一人が二人になり、二人が四人、四人が八人…音楽に合わせて4回も小人が跳ねれば、そこには16体の小人達。

小人達は音楽に合わせて跳ねたり、近くの小人と手を取ってくるくる回ったり、あるいはでんぐり返して小人同士でぶつかったりする。
小人達はぶつかると一旦ばらばらになり…お互いのパーツをところどころ交換して、また踊り始めるのだ。

一度として同じ組み合わせは無い。二度と、同じ組み合わせの輝きは現れない。

どこかシュールな様相ながらも、小人達はコミカルな鍵盤打楽器の曲に合わせて、可愛らしく踊り続ける。
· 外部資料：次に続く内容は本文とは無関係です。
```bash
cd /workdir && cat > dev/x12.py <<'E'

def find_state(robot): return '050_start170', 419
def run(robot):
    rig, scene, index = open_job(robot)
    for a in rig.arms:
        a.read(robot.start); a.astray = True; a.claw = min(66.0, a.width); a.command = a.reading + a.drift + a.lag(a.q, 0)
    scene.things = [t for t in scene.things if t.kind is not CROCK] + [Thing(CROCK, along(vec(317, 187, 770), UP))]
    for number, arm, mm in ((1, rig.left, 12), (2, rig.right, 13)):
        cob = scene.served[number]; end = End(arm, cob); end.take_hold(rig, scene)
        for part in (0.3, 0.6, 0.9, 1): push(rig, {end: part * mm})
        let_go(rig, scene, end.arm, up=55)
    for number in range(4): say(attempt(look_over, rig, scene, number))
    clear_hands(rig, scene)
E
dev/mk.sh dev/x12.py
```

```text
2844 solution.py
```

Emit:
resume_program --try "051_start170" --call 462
美澄 蘭 > 曲が終了に向かうように盛り上がっていくと、鉱石の小人達は全員で手をつないで1つの輪を作り、くるくると回り始める。
4小節ごとに、少しずつ減っていく小人。曲の終わりには、曲の始めと同じく残っているのは一人だけだった。
最後の小人は芝居がかったお辞儀をしたかと思うと…まだまだ小柄で男らしさの発達していない容貌ながら、目に知性の光を宿す少年に変じた。
彼が術者だったのだ。

楽曲の中で、小人達は何度パーツを交換していただろうか。
術者の少年は、その中でどのような状態だったのであろうか。
よほど魔術の造形が深くなければ、真相は闇の中であろう。

少年はもう一度芝居がかった仕草でお辞儀をする。
観覧スペースから拍手が鳴り響くと…先ほどまでのパフォーマンスを披露していた三人も姿を見せ、4人で手をつないで再度お辞儀をしてみせた。

美澄 蘭 > もう一度、会場に拍手が満ちて、「制御大会」という名のパフォーマンスは終わった。
会場から人が捌けていく…と、出口のところでパンフレットやら、今回使われた術式についての解説書やらが売られていた。
「頂いたお代は研究費の補助になります」とのことであった。商魂逞しいことである。

「………。」

もっとも、蘭も足を止めて眺めてしまうのだが。

美澄 蘭 > 「う〜ん…」

売り場のコーナーを、周囲の人を邪魔しないような位置から見つめながら、顎に手を当てて思案する蘭。
パンフレットの方は、大した額ではない。問題は解説書の方だ。
こちらは、パンフレットほどは安くない。
単品なら大したことは無いが…両方揃えようとすると、ちょっとだけお財布が痛い。ちょっとだけだが。

美澄 蘭 > 「………。」

やがて、少女は自らの意思の弱さを嘆くかのように一つ息をついて。

「すみません…これと、これをお願いします」

きっちり両方買って、演習施設を後にしたのだった。

ご案内:「演習施設」から美澄 蘭さんが去りました。